Rush Limbaugh, Donald Trump & the Coarsening of American Politics

You can't overestimate Rush Limbaugh's influence on the Republican Party over the last 30 years. He helped to transform it from a Party of starched shirt, good government technocrats into the white Christian nationalist, antigovernment, QAnon infected mess it is today.
Those of you who have read my articles over the last few years might be surprised, but in the 1980s I served as a public official in central Pennsylvania, appointed by Republican office-holders. I also ran numerous Republican campaigns in the state. The GOP message in those days was fairly simple and consistent; we can provide important governmental services to the public more efficiently and economically. Republican candidates ran on platforms focused on honesty, expertise, and experience. Yes, there were bigots, misogynists, and homophobes in the Party but they generally kept their prejudices to themselves because it didn't have anything to do with winning elections and governing.
All that started to change in the late 1980s and Rush Limbaugh had quite a bit to do with it. Conservative Washington Post columnist Max Boot wrote an insightful piece this week discussing Rush's lasting influence on the GOP. And he is exactly right; there would be no Donald Trump without Limbaugh.

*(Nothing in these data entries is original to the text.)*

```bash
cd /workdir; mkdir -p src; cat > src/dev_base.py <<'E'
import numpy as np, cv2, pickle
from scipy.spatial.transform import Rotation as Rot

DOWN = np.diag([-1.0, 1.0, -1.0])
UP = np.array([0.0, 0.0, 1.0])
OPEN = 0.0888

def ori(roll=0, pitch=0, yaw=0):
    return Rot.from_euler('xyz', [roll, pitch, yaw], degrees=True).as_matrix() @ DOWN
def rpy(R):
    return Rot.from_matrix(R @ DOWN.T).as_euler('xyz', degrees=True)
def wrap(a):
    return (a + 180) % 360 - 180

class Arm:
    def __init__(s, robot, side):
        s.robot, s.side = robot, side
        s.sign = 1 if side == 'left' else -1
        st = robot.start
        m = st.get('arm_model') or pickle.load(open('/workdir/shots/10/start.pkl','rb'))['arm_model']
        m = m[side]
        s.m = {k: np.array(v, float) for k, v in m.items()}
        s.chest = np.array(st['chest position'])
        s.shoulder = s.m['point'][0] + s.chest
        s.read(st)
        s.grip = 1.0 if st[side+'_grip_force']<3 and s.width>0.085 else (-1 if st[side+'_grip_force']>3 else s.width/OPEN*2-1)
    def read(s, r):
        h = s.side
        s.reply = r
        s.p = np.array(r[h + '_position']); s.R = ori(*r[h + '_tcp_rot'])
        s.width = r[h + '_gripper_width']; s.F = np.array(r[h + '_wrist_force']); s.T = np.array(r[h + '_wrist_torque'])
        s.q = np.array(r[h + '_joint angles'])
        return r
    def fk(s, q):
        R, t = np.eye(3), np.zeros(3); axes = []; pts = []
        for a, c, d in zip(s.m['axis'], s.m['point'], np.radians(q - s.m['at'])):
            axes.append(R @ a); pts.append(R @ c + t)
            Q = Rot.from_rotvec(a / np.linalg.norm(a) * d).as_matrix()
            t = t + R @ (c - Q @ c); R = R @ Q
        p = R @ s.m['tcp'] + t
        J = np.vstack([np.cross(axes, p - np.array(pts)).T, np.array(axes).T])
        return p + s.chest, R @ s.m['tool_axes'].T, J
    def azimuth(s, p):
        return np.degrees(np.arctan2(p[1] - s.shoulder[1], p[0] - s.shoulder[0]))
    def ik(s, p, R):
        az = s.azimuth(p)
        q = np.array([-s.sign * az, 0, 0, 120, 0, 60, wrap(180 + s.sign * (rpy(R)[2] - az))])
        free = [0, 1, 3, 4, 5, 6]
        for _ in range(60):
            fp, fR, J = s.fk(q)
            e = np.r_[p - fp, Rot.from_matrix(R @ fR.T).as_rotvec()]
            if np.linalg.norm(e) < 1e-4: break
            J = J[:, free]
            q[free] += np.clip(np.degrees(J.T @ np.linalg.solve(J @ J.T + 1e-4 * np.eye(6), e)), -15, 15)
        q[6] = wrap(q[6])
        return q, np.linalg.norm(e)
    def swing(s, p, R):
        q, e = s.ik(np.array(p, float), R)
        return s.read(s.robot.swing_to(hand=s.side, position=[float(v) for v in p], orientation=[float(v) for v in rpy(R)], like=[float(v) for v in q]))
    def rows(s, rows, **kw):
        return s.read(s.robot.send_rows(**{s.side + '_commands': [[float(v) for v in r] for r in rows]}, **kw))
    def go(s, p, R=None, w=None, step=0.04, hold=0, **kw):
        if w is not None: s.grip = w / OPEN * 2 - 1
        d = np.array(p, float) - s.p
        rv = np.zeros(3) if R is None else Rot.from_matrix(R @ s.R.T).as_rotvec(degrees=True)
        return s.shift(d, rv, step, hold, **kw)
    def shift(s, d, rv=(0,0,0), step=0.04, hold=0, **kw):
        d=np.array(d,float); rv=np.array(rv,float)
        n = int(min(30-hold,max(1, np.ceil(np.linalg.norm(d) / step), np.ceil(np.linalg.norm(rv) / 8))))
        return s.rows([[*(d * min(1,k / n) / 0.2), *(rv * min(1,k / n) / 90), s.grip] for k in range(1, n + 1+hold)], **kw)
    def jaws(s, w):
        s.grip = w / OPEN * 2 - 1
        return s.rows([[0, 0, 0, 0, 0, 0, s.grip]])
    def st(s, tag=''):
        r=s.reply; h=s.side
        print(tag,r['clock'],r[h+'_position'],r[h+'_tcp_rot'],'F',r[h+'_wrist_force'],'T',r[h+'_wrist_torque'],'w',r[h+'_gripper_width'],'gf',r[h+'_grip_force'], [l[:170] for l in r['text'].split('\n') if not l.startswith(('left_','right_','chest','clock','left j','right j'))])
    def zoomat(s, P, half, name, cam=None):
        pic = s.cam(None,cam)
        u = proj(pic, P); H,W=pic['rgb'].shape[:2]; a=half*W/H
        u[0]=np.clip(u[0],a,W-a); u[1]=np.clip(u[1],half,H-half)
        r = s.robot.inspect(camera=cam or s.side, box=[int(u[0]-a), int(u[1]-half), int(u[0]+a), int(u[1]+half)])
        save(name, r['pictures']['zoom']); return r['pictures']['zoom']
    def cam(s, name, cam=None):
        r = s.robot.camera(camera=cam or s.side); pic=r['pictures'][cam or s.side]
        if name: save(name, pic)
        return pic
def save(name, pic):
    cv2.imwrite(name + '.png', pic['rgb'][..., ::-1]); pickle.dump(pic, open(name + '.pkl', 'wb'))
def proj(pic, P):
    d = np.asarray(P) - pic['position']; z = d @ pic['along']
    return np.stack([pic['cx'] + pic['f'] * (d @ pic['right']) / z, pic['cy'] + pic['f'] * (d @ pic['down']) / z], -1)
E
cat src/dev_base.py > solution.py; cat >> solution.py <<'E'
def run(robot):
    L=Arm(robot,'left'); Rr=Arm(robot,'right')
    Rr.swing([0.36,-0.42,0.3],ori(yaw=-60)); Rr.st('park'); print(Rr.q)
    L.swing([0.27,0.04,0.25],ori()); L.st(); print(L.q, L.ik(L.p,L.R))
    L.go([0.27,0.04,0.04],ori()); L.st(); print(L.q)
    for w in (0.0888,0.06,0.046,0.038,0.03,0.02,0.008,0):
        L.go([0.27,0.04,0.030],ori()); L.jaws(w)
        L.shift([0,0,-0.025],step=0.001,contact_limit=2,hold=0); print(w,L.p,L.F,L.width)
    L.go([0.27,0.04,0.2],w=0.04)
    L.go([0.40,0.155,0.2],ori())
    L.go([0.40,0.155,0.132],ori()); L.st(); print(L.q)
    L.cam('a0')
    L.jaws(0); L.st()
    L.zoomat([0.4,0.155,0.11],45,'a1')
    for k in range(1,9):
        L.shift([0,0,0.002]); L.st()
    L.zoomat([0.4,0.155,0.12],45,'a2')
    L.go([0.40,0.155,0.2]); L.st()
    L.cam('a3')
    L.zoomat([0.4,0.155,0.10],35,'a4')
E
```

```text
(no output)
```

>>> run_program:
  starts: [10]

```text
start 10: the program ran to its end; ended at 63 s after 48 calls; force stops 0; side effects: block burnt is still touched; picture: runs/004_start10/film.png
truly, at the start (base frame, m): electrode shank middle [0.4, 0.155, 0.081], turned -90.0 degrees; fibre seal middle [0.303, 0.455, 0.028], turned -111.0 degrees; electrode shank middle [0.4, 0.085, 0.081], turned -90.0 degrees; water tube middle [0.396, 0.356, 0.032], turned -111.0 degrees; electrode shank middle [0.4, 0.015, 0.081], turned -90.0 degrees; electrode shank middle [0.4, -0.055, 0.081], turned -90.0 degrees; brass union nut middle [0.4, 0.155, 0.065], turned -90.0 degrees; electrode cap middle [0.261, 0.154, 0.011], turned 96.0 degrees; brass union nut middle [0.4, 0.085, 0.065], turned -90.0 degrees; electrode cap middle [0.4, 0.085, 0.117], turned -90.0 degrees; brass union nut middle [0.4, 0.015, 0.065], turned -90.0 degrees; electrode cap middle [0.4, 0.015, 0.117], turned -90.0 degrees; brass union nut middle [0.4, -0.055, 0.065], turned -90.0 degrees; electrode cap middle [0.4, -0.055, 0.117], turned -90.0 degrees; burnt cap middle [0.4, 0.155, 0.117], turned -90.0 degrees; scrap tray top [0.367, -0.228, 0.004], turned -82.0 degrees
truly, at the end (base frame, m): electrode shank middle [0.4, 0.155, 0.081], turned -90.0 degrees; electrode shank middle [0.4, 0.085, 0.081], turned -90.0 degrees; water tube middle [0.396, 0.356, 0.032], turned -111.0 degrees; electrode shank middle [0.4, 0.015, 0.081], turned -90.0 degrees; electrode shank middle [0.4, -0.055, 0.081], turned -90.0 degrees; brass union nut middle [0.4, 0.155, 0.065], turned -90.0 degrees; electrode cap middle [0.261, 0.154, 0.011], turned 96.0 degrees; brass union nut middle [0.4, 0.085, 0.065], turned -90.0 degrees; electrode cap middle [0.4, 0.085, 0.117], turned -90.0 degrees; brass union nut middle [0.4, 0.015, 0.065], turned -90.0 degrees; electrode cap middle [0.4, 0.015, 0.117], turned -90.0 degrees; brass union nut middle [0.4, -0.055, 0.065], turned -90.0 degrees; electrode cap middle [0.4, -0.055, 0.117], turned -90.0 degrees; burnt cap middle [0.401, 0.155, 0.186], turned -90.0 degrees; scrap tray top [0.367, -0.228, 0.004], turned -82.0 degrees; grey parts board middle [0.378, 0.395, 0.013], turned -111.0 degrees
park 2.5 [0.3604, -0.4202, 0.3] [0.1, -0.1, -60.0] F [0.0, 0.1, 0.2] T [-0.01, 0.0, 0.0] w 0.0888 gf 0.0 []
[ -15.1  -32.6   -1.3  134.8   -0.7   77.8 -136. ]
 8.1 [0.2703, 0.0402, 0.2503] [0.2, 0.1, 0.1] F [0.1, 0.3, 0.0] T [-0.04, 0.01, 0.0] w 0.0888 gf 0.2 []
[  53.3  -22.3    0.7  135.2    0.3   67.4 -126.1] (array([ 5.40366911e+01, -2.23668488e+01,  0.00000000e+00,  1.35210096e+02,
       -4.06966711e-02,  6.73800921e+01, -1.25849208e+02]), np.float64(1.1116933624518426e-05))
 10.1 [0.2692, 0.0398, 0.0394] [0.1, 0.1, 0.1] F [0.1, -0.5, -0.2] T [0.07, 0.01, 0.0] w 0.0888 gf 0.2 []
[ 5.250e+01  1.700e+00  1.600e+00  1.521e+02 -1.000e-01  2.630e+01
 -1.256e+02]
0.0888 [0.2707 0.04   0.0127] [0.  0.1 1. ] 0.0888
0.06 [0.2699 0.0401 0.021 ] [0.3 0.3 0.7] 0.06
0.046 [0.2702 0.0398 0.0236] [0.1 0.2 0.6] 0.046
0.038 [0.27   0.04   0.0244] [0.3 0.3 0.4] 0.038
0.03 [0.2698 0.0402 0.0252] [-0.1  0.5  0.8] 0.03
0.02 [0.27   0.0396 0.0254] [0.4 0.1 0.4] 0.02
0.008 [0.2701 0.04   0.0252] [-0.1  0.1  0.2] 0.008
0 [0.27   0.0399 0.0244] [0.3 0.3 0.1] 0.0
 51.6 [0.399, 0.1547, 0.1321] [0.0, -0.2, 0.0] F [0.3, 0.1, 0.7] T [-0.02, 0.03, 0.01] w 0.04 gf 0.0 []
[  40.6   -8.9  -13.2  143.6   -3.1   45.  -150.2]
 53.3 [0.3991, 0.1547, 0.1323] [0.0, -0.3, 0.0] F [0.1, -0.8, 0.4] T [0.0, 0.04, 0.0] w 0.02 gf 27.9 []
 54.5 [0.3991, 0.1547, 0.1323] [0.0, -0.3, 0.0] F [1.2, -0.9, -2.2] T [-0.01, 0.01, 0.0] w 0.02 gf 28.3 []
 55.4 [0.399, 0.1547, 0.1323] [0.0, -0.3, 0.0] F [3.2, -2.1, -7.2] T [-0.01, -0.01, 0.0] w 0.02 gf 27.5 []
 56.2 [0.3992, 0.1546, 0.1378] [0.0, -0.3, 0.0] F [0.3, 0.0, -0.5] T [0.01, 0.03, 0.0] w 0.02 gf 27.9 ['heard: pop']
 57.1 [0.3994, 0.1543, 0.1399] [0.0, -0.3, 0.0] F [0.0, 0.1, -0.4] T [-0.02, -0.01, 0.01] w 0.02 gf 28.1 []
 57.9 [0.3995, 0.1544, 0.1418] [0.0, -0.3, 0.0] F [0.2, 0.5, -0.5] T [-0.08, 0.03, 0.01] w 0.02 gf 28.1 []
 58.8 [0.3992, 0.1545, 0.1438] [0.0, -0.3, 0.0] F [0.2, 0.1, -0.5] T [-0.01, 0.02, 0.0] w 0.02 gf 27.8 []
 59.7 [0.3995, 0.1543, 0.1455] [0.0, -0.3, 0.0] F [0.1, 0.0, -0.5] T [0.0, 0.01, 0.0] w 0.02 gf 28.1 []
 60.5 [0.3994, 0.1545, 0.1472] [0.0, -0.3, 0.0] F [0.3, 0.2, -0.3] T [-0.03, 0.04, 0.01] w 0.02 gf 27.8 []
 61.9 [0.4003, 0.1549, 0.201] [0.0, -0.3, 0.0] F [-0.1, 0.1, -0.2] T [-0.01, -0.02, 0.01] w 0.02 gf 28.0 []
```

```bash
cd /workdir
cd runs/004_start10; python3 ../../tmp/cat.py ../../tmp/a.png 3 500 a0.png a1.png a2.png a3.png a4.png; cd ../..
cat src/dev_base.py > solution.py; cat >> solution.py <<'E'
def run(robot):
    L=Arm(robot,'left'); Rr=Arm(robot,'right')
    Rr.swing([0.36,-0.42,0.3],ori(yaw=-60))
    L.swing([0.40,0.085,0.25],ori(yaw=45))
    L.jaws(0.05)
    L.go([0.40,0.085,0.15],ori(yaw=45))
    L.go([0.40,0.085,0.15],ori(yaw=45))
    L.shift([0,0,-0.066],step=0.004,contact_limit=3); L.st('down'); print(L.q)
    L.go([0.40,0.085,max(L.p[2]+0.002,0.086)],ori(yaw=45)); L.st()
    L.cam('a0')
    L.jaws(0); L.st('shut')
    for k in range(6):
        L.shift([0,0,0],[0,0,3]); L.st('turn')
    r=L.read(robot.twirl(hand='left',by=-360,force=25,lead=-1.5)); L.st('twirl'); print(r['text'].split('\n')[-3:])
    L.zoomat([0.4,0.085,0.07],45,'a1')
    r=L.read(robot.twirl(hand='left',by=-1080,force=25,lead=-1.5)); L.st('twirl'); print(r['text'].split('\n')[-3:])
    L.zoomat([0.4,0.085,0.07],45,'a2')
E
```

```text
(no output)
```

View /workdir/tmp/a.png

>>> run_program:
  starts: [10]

Boot, Washington Post: "Limbaugh was one of the most important political figures of the past 30 years — arguably the most important — because of how he transformed the conservative movement and the Republican Party for the worse."
Boot, like most commentators this week, combed through Rush's long list of controversies and conspiracy theories [Vince Foster, Obama's birth certificate, election fraud, etc.], but then gets to the central point about Limbaugh that ushered in the Trump era. Rush never felt the need to convince dittoheads with research or science or facts; those were the tools of pointy-headed academics and the cultural elite. Rush's audience wanted raw meat and returned each day to wallow in their disdain for liberal values and cultural norms.
Boot, Post: What really distinguished Limbaugh, and what made him such a success in radioland, was his gleeful hurling of insults and his mockery of liberals. “In the Limbaugh lexicon,” the New York Times noted, “advocates for the homeless were ‘compassion fascists,’ women who defended abortion rights were ‘feminazis,’ environmentalists were ‘tree-hugging wackos.’ ”
Donald Trump fully embraced Rush's style when he ran in 2016 and it carried over to his science-denying, fact-free presidency.
Boot, Post: "Like Limbaugh, Trump cannot make policy arguments (he couldn’t care less) or marshal facts (he doesn’t know many). But, also like Limbaugh, he is perfectly capable of ranting for hours about his resentments and entertaining listeners with insults against their shared objects of antipathy."
In the end, of course, facts and science catch up with even the most gifted con man, and Trump couldn't BS his way through the Covid crisis. But right up to his last day on the airwaves, Rush was singing Trump's praises, encouraging his acolyte to keep a tight fist on the GOP. Limbaugh understood that Trump is his legacy, his parting gift to America.